This is an amendment that Senator Vitter has worked with me on, as well as Senators Franken, Shaheen, Kohl, Tom Udall, Tim Johnson, Klobuchar, Merkley, Sanders, and Sherrod Brown. The amendment has the strong support of many organizations that are focused on the cost of prescription drugs.

Here is a list: AARP, AFL CIO, Walmart, Families USA, Consumer Federation of America, U.S. PIRG, Consumers Union, Center for Medicare Advocacy, AFSME, National Legislative Association on Prescription Drug Prices, the Alliance for Retired Americans, various other companies and organizations--the New Mexico Pharmacy Association strongly supports this legislation.

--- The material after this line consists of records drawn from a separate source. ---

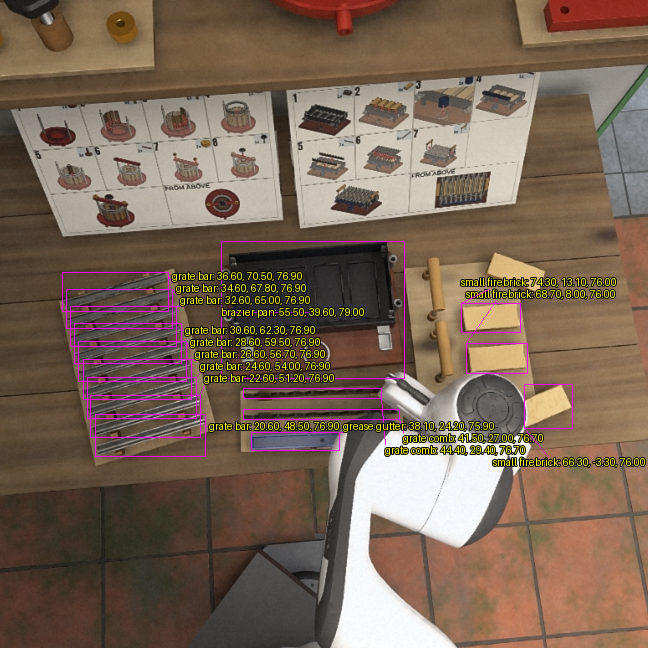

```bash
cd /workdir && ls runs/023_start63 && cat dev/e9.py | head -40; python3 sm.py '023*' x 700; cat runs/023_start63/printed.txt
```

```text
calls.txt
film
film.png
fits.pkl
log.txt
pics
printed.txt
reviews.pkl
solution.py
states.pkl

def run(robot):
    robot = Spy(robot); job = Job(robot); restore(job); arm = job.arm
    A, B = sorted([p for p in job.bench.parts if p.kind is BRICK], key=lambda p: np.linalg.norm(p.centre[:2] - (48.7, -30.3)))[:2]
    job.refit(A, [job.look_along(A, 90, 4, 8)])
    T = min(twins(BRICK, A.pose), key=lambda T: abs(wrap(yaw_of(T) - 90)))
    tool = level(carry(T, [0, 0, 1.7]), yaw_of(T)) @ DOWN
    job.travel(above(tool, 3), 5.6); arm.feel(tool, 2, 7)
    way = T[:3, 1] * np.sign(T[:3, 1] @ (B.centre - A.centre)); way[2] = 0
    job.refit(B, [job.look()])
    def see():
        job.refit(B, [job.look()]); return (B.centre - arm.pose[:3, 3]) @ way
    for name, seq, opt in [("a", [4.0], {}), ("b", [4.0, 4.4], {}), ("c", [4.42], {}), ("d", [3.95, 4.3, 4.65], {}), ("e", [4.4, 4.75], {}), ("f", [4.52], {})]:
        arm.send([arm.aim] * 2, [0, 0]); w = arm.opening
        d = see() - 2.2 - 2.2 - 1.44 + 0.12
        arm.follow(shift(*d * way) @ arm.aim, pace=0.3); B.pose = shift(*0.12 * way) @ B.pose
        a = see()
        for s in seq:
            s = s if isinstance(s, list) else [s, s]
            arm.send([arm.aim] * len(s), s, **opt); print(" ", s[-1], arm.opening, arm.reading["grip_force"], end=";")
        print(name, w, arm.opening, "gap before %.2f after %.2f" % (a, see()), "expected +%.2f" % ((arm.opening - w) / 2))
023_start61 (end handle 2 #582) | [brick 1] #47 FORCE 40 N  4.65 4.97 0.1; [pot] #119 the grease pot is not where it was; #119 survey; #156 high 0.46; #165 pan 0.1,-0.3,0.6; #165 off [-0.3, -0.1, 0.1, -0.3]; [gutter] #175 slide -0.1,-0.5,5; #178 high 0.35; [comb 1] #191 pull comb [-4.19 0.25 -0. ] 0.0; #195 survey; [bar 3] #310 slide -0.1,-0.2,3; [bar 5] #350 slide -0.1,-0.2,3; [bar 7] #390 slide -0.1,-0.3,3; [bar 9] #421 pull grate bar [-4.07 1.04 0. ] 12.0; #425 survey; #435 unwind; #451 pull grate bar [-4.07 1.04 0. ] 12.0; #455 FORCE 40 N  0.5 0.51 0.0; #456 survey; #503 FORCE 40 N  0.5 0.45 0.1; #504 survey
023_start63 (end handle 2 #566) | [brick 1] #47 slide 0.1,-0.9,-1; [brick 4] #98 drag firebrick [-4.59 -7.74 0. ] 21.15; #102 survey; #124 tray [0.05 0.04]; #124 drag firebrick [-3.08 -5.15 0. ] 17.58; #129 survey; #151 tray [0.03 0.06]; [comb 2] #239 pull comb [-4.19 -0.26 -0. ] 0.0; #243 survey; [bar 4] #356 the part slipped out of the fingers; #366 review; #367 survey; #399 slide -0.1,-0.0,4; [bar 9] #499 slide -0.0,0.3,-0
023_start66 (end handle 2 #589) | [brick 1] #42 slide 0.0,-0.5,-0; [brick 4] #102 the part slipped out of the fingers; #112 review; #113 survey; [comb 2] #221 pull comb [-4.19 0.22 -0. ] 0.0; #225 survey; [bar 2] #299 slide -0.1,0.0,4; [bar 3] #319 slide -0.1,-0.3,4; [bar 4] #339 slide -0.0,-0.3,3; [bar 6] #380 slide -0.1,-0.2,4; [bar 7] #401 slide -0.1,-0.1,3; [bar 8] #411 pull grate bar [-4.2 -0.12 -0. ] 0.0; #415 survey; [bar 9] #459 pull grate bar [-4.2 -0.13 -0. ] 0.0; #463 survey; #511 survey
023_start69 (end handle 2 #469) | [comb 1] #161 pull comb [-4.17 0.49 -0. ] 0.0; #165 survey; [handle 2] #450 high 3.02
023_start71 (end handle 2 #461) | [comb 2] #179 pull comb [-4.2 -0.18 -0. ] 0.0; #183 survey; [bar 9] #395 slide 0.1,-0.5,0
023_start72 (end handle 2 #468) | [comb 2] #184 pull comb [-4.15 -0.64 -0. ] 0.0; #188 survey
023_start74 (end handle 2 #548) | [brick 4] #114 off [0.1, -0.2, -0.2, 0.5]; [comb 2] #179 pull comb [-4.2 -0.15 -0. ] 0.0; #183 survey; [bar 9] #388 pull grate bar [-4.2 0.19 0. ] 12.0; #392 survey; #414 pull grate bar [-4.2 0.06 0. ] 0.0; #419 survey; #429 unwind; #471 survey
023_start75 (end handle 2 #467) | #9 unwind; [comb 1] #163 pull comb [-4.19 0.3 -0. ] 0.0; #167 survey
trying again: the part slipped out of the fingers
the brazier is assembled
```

This amendment addresses the root cause of anticompetitive, anticonsumer settlements that are entered into between brand-name and generic pharmaceutical manufacturing companies. The effect of these settlements they enter into is to delay timely access that consumers would have to generic drugs. This practice is commonly referred to as pay for delay. It costs American consumers and it costs the Federal Government billions of dollars each year in higher drug costs.

According to the Federal Trade Commission, in 2010, pay-for-delay agreements, limiting access to affordable generic drugs, protected $20 billion in sales from brand-name pharmaceutical companies. That was at the expense of consumers who would have been able to pay much less for those same drugs.

Ensuring access to affordable medication is an essential aspect of addressing the growth in health care spending. Prices for brand-name prescription drugs have continued to outpace inflation, and overall spending on prescription drugs has also increased sharply. These statistics are amazing to me. The Kaiser Family Foundation found that in 2008, spending in the United States for prescription drugs was $234.1 billion. That is nearly six times what it was in 1990.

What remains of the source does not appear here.